Heinz Ahlreip – 17. August 2023
„Und unter tausend solchen Gelehrten wird sich vielleicht nur einer finden, der an die Arbeiterbewegung wissenschaftlich herantritt, das ganze gesellschaftliche Leben wissenschaftlich erforscht…“
(Josef Stalin, Kurze Darlegung der Meinungsverschiedenheiten in der Partei, Werke, Band 1, Dietz Verlag Berlin 1950,88).
Die deutschen Universitäten können heute nicht die Quelle des gesellschaftlichen Fortschritts sein, das ist bei ihrem inzestuösen Verharren im akademischen >Getto 999< ausgeschlossen.
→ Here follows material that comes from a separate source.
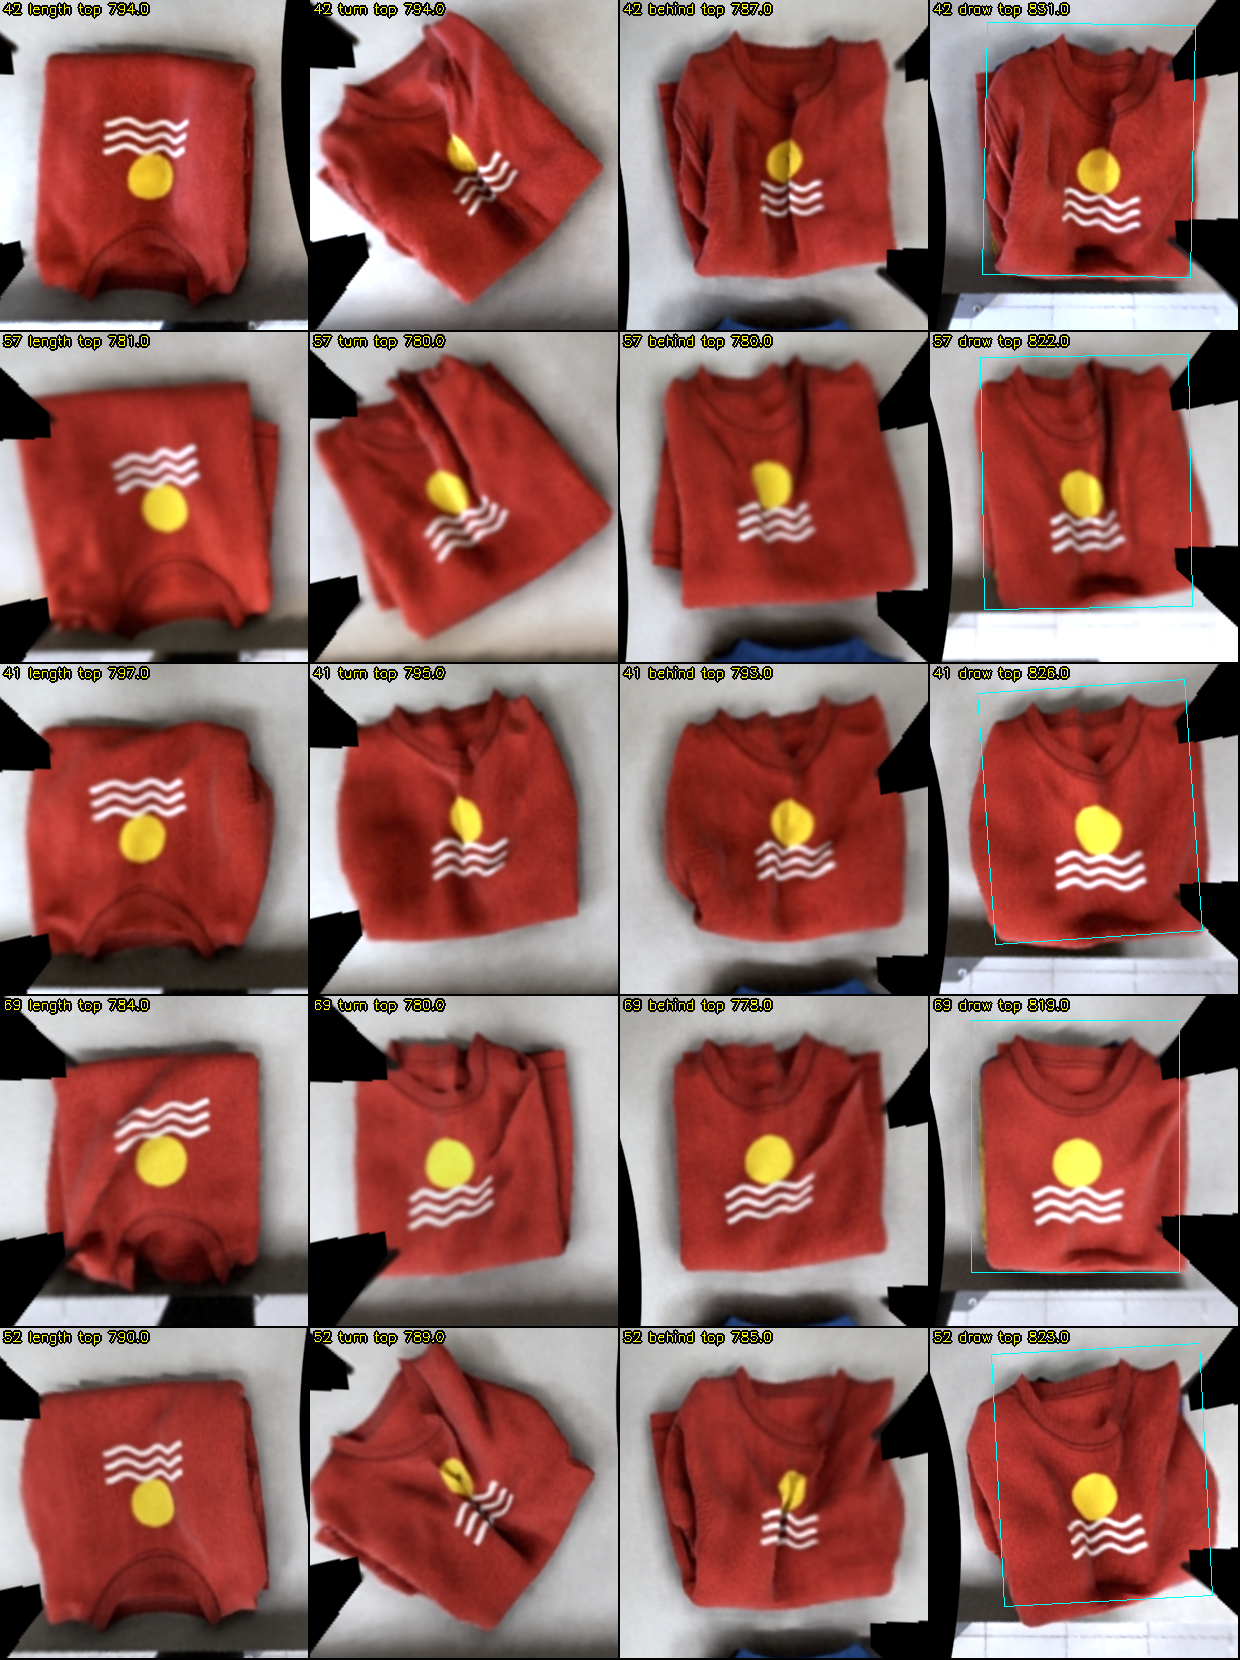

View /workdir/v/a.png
Es ist jetzt schon über 15 Jahre her, da erschien in der FAZ, in der berühmt-berüchtigten ‘Frankfurter Allgemeinen Zeitung‘, dem Pflichtblatt der Frankfurter Wertpapierbörse, am 14. März 2006 ein ganzseitiger, schon klassisch zu nennender Artikel von Prof. Dr. Uwe Volkmann: »Wovon lebt der Staat?«
Es bleibt immer aufschlussreich, wie die Finanzbourgeoisie und die Börsenhaie, über die wohl wichtigste Kategorie der bürgerlichen politischen Wissenschaft denken. Für die Arbeiterklasse ist die wichtigste Kategorie natürlich die Revolution. Wohl gemerkt, es wird nicht nach dem Wesen des Staates gefragt, sondern nach seinen Kosten, was für Börsianer auch naheliegender ist. Immerhin bringt dieser Professor es fertig, eine ganze Seite in der FAZ vollzuschreiben, ohne dass bei diesem Thema überhaupt das Wort Steuern fällt, obwohl ein bürgerlicher Klassiker schrieb:
dass es „…beinahe keine öffentlichen Angelegenheiten gibt, die nicht auf einer Steuer beruhen oder auf eine Steuer hinauslaufen…“.
(Alexis de Tocqueville, Der alte Staat und die Revolution, rororo klassiker, Rowohlt Verlag, 1969,83)
Und ein proletarischer Klassiker?
„…während gerade die Steuern den Zweck haben, den Bourgeois die Mittel zu verschaffen, sich als herrschende Klasse zu behaupten“.
(Karl Marx, Das Elend der Philosophie, Werke, Band 4, Dietz Verlag Berlin, 1977,164)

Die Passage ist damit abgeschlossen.